2nd obstacle: how do I resize the image? After having extended the JPanel class our custom Panel class can now override the paintComponent() method: @Override protected void paintComponent(Graphics g) { super.paintComponent(g);

  Dimension dimension = getSize();
  g.drawImage(image, 0, 0, dimension.width, dimension.height, null);
}

It might also be nice if our custom Panel would return the image's current size dimensions to the frame which will contain it.

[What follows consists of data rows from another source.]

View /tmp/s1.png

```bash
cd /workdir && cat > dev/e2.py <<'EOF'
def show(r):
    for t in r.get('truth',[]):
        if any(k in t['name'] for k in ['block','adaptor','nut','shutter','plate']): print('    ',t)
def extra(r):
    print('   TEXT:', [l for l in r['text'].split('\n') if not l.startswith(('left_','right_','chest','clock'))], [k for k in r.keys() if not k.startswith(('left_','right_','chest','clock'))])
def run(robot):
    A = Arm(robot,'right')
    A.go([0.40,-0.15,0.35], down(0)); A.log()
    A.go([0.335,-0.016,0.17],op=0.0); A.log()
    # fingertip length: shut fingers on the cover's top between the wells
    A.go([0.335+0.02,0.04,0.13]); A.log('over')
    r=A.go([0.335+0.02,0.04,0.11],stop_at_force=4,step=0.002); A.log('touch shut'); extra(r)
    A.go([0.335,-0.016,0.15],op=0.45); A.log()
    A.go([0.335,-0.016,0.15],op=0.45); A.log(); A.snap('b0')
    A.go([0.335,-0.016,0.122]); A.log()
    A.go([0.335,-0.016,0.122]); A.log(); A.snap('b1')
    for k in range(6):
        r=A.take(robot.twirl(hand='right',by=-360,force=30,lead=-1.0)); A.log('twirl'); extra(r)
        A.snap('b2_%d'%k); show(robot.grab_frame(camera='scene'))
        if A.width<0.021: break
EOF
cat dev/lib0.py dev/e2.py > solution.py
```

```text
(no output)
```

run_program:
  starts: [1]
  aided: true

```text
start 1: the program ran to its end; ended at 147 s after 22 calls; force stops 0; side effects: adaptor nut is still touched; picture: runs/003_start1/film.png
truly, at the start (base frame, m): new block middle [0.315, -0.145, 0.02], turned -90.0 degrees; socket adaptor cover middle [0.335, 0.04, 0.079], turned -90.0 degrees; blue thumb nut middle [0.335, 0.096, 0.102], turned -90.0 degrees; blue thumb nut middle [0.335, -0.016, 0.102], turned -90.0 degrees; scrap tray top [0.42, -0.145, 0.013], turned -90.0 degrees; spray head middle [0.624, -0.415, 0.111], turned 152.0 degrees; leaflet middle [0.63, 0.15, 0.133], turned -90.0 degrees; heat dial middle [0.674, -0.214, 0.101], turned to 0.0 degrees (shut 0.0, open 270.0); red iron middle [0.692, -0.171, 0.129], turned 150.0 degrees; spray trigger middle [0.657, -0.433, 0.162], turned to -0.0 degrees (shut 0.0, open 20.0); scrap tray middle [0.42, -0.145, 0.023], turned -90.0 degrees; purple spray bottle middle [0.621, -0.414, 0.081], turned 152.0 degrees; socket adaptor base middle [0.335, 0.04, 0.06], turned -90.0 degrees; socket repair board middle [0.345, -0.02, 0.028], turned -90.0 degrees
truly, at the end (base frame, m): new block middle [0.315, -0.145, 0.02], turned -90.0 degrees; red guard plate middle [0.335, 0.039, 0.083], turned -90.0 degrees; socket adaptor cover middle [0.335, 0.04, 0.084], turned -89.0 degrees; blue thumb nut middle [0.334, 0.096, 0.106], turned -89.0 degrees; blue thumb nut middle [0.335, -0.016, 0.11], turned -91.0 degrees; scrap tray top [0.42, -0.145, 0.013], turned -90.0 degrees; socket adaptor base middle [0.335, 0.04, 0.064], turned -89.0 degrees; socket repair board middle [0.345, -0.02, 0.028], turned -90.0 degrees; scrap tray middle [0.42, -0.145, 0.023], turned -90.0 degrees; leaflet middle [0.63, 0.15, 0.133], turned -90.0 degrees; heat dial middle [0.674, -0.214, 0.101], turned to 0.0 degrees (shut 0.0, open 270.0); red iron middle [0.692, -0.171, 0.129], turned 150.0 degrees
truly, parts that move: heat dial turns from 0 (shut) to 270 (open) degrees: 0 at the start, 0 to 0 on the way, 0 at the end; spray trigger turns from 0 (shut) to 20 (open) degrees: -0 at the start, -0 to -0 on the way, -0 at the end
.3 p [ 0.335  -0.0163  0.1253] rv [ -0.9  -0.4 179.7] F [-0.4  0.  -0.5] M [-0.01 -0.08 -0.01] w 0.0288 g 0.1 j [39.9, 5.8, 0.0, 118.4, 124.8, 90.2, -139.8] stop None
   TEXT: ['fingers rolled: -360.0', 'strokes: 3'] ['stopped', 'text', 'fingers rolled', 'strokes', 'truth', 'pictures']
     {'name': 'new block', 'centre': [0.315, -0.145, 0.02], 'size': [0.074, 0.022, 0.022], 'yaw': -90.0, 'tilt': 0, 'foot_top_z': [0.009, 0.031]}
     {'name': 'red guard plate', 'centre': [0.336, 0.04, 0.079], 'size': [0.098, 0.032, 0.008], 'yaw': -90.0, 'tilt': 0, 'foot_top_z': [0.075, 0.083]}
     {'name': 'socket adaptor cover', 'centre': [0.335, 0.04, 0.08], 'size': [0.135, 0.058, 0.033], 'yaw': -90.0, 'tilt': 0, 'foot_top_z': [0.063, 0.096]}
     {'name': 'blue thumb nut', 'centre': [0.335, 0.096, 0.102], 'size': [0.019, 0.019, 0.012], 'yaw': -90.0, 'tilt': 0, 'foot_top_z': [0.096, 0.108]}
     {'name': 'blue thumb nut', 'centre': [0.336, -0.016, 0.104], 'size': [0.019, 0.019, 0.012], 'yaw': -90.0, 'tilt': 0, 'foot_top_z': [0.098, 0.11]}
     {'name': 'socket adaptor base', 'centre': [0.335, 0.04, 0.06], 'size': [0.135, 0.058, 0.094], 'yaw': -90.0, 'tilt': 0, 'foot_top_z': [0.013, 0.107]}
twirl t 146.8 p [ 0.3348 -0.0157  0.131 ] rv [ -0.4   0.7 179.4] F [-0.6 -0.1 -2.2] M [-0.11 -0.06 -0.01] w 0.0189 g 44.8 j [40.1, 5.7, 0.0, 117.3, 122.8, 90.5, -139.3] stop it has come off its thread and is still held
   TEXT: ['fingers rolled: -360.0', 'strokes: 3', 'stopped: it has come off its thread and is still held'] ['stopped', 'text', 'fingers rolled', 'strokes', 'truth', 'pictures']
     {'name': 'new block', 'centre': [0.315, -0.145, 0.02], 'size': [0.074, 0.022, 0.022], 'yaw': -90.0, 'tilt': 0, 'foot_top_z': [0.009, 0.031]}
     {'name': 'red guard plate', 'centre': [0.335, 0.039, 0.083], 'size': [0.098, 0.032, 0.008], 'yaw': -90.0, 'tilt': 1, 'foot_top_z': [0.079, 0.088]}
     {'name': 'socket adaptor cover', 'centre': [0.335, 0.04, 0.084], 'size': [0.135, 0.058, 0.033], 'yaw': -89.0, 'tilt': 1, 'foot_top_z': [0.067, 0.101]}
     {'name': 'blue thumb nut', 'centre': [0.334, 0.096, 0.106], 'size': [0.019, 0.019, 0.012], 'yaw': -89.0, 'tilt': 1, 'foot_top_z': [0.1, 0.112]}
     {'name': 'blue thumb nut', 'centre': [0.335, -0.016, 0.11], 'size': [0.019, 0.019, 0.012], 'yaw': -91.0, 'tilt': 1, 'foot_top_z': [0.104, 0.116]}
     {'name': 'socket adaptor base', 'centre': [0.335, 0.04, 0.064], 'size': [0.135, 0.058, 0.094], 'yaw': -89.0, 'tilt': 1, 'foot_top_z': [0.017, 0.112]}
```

3rd obstacle: why doesn't pack() work on the JFrame? Trying to set automatically the JFrame's size by calling its pack() method will not fit the frame to the image's size which it contains. Instead a teeny-tiny-little window might po up (or not). The problem can easily be solved, if the two getters for the image's width and height have been placed in our custom Panel before. Now the frames size can be set according to its content's size: guiFrame.setSize(mypanel.getWidth(), mypanel.getHeight());

This is how far I came in almost approximately 20MH (=manhours) but with only one picture.